這一年的冬季,呂布每日不是批閱奏章就是去軍營觀察士卒,日子過的相當充實。
厚厚的積雪下,呂布返回府邸后,大堂內陳宮繃著一張臉,對著眼前的半大的少年充滿了苛刻。
“少主,記住天下興亡,皆在民間,只要百姓過的好,那么各地便無賊寇,無賊寇天下便無戰亂。”
剛剛步入大堂內呂布便看到了呂罌恭敬的聽著一旁陳宮的教導,雙眸仔細的觀看竹簡。
對于這一幕呂布已經見怪不怪了,直接大步上前安坐在了上位,對于堂下諸人的拱手敬禮,隨意的揮手擺擺。
“少主,這些竹簡都是來自并州邊疆,縣內的文書,其中的內容主公已經批閱過,但少主你更需要仔細揣摩,仔細觀察民間的疾苦。”
年僅十歲的呂罌如小大人般臉上掛著凝重,仔細的聽著陳宮的教導,認真的看著手中的竹簡。

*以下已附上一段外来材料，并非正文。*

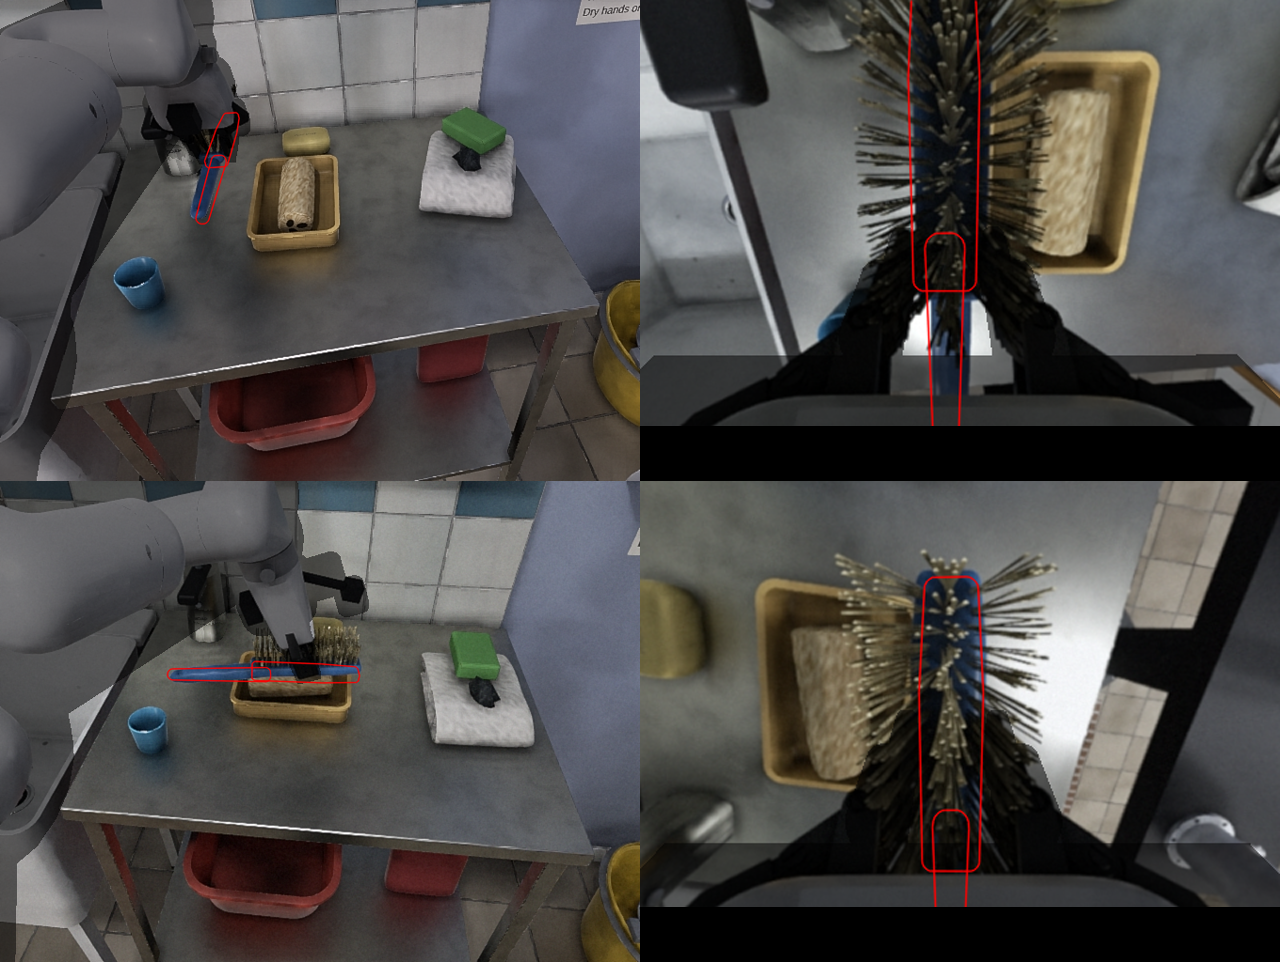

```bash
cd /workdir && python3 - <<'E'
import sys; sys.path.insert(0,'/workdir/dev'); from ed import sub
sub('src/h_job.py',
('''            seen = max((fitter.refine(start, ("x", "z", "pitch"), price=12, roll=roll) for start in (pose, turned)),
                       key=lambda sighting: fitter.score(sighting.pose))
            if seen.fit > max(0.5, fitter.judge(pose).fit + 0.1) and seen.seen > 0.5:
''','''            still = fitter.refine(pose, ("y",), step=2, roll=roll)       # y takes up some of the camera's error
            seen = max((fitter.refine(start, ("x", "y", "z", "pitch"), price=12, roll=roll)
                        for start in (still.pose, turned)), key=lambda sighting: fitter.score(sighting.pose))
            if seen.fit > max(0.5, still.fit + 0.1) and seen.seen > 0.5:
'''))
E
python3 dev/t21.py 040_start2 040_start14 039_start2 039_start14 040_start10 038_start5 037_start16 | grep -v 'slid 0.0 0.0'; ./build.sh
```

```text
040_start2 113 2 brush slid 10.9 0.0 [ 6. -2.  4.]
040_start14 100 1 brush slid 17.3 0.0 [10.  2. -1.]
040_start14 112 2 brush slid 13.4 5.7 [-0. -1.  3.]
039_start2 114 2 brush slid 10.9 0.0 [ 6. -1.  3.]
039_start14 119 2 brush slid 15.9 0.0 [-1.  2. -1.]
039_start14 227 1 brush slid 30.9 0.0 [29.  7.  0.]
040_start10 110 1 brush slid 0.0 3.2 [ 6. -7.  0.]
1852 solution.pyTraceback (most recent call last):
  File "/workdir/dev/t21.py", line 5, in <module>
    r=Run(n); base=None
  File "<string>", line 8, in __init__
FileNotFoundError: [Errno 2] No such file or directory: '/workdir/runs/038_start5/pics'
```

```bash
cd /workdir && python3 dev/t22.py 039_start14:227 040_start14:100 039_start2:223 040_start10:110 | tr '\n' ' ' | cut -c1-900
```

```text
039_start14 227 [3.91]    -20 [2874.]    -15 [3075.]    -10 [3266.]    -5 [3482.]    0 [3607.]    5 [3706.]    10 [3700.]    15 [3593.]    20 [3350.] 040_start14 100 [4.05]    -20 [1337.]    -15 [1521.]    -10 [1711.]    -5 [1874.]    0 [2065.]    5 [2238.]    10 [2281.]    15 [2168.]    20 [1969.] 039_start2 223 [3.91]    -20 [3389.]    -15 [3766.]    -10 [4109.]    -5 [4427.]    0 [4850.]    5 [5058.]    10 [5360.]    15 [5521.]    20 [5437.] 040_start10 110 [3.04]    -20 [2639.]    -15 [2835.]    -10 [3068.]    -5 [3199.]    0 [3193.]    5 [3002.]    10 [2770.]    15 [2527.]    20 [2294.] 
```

看著眼前虛心好學的少主,陳宮臉上充斥著一股滿意之色,不住的點著頭,主公有他自己的性格他已經管不了,但少主他必須教導好,絕不能如武夫般上戰場只知廝殺。
“主公,袁紹暗中聯系袁術,更是將家眷開始秘密轉移。”
匆忙步入大堂內的郭嘉喘著激動的氣息,興奮的大呼大叫道,一時間屋內眾人聞言紛紛一震,接著所有人都露出了激動的表情。
“恭喜主公,賀喜主公,袁紹自己都看出了敗局,哈哈~”
而上首的呂布聽聞后卻是淡淡的一擺手,仿佛微不足道般的事般,“家眷轉移,說不定袁紹會破釜沉舟般反戈一擊呢。”
諤諤~
本來報喜的郭嘉在聽到呂布嗆人的話后,瞬間臉色一僵,尷尬的苦笑一聲,心中暗道,真當巨鹿之戰是一件輕易能復制的戰役嗎。
“招賢館最近如何?”
“主公,冀州之勢已經明了,各地世家、豪強紛紛歸附,甚至中原也有無數的寒門士子來投。”
“主公,再招募五萬兵馬是否操之過急?”這時陳宮神情鄭重的出言,瞬間令大堂內官員紛紛臉色一凝,這個問題說實話他們心中有疑問,但卻從不敢提。
上首的呂布沉默的盯著陳宮,緩緩將手中的竹簡放下,“公臺,冀州一日不定,本將便心中一日不安。”
“長安、江東可有消息?”這時呂布岔開了話題,陳宮無奈的點點頭,最起碼再招募五萬兵馬也不會損失根本,他只不過心中有疑問說出來也輕松多了。
看著呂布望過來的目光,郭嘉苦笑一聲,“主公,自董卓死后,李淵掌控朝堂,但麾下西涼部將頻頻不滿,其二子李世民雖是董卓之孫女婿,可自長安之亂后,家眷已經失蹤。”
“至于江東!”說道這里時郭嘉慚愧的拱拱手,嘆道:“還望主公恕罪,劉辯水軍封鎖江面,根本無法探查到。”
“好了,令工匠日夜趕制兵器鎧甲,開春時絕不可延誤。”
諾!
渤海的袁紹獨自一人坐在昏暗的大堂內,一陣鎧甲摩擦聲響起,只見文丑冷著一張臉沉重的走進來一抱拳。
“主公,公子已經送走。”
說道這里時文丑喉頭一陣涌動,最后深深的嘆氣一聲,后面的話沒有說出來。